Angela Missoni, è lo sponsor di Home Sweet Home, giocosa, allegra, verrebbe voglia di dondolarsi sul cavalluccio e di cogliere i fiori del giardino. Tutto è tricoter, lavorato a maglia con santa pazienza. Alessandra Roveda, classe 1978, laurea al Politecnico di Milano, non poteva immaginare che prendendo l’uncinetto in mano a sei anni, imitando la nonna, la sua passione sarebbe diventate un’arte. Grazie anche all’incontro con la talent scount e gallerista Paola Colombari. E, catenelle su catenelle, fa meditazione. “Non smetto mai, mi carica e mi scarica”. E così ricopre letti, armadi, televisori, vasi, libri e librerie e perfino pancakes, sushi e bastoncini, articolando all’infinito fili colorati e punti all’uncinetto inventando la fisionomia degli oggetti quotidiani, dandogli un’altra anima.

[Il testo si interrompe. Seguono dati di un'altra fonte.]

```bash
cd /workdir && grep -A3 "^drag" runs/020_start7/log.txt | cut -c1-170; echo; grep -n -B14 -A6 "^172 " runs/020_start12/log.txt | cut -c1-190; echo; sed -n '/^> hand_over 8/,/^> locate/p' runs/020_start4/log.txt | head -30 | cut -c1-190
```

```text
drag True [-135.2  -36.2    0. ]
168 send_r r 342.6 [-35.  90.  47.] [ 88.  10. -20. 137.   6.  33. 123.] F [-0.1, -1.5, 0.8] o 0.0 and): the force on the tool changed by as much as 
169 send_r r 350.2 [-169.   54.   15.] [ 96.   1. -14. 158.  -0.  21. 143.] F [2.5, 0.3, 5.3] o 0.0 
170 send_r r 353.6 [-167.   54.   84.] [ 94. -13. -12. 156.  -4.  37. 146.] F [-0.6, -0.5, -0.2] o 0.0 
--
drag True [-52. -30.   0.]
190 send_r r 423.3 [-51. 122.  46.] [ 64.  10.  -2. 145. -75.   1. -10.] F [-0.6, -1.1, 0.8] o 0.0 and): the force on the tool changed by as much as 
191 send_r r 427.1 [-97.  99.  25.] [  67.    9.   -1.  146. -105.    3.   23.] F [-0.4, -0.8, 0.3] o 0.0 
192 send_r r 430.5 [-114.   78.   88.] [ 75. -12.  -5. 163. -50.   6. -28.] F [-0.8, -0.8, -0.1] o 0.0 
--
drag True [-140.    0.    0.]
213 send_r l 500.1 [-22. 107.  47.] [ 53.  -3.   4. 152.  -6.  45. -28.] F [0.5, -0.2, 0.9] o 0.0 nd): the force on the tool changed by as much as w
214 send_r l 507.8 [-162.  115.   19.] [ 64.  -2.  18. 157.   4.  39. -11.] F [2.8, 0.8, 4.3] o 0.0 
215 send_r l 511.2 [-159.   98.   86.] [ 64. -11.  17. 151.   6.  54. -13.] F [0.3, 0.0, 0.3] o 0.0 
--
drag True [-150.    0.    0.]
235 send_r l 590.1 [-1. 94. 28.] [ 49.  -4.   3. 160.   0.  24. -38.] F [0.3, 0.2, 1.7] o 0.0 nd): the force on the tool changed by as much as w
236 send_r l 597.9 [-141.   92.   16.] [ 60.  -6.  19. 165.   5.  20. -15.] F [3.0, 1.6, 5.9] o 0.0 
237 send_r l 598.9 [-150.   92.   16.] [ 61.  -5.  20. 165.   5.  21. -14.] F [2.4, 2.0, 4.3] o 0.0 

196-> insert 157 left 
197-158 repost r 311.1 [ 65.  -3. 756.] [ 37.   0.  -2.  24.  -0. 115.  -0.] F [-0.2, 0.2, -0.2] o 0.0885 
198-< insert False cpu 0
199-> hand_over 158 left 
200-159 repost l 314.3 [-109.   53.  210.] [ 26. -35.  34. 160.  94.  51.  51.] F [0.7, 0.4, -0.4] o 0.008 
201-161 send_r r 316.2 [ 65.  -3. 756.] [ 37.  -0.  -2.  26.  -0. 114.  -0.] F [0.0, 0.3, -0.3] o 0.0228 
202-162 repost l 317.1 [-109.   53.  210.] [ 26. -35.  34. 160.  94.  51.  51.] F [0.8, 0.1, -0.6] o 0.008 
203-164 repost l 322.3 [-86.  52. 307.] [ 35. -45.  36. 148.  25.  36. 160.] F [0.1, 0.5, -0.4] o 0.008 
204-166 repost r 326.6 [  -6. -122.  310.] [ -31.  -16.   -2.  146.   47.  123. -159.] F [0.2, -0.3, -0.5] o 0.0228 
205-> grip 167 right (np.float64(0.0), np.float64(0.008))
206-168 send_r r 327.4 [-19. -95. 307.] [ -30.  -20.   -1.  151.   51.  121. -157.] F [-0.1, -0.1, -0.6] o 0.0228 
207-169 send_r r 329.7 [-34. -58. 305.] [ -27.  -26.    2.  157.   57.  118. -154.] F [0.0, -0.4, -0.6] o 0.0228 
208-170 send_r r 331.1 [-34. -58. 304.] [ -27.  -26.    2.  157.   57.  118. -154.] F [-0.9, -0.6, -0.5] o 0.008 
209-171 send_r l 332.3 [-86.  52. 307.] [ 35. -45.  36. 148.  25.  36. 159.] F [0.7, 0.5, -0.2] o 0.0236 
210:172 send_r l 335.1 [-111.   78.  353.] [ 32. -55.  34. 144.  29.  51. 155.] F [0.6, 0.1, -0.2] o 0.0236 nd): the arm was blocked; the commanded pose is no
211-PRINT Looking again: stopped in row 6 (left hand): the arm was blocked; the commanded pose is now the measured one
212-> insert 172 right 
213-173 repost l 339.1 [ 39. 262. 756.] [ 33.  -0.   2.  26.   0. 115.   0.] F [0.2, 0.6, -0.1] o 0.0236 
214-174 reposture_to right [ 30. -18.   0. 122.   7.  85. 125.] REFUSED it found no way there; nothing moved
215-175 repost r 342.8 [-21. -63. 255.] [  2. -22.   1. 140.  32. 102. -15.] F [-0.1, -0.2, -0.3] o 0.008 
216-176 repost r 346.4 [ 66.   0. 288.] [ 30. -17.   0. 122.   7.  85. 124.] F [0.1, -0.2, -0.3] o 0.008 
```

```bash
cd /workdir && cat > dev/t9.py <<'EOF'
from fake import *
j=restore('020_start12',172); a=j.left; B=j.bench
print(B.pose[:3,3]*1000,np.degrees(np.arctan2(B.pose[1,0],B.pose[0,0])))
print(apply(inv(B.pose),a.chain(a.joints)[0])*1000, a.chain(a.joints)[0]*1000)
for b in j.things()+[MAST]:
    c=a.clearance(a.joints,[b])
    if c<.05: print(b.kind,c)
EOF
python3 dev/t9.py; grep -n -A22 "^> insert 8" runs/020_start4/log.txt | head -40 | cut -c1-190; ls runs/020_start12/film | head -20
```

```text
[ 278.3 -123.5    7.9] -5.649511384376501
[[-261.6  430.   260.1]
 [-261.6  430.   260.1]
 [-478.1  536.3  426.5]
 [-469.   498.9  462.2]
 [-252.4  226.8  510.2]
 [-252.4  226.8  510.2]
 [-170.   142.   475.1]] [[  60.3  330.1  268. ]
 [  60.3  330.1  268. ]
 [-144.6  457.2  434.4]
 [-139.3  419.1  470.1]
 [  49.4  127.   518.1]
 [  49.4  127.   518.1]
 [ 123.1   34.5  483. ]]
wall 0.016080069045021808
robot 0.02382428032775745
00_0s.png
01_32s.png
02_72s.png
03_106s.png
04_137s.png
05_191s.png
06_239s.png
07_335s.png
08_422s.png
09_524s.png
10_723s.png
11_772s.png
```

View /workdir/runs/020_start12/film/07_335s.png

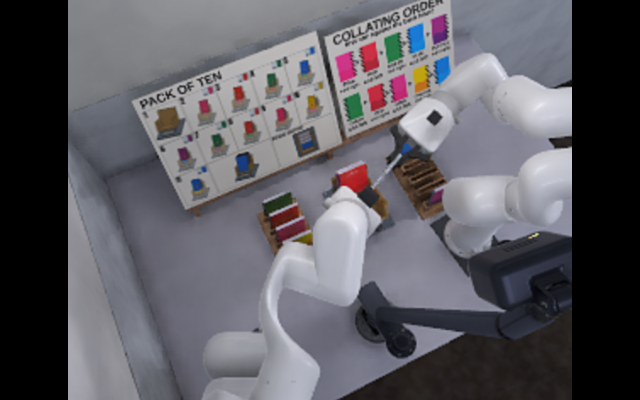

La griffe del design Luce, luce ovunque, che filtra dalla vetrate spalancate su giardino, è la nuovissima sede di Locatelli Partners (Davide Agrati, Giovanna Cornelio, Massimiliano Locatelli e Annamaria Scevola) che sono passati dalla box, tutta vetro e  acciaio, sotto le volte affrescate della chiesa sconsacrata di San Paolo a Converso allo spazio multifunzionale di via Corridoni, tre piani di purezza di design e roof top con vista su tanto verde che sottolineare il loro impegno sulla eco/sostenibilità. E presentano il loro book cover, in giallo acido ,“Dialogues Architecture Interior Design”, già pezzo da collezionista, un’antologia che raccoglie i loro lavori in giro per il mondo, dalla casa 3-D ( che ha vinto il premio Best Sustainability Salone del Mobile 2018) alla torre di vetro di Chelsea a New York, passando per l’hotel particulier in stile neo/gotico.

L’hanno immaginata vestita da gran dama, pronta per andare all’Opera, invece apre il frigorifero, sbatte due uova, si mette ai fornelli, due fette di pane tostato. Tutto griffato Smeg. Dall’abito all’elettrodomestico Dolce & Gabbana rievoca i colori dei carretti siciliano e la sapienza dell’artigianato made in sud.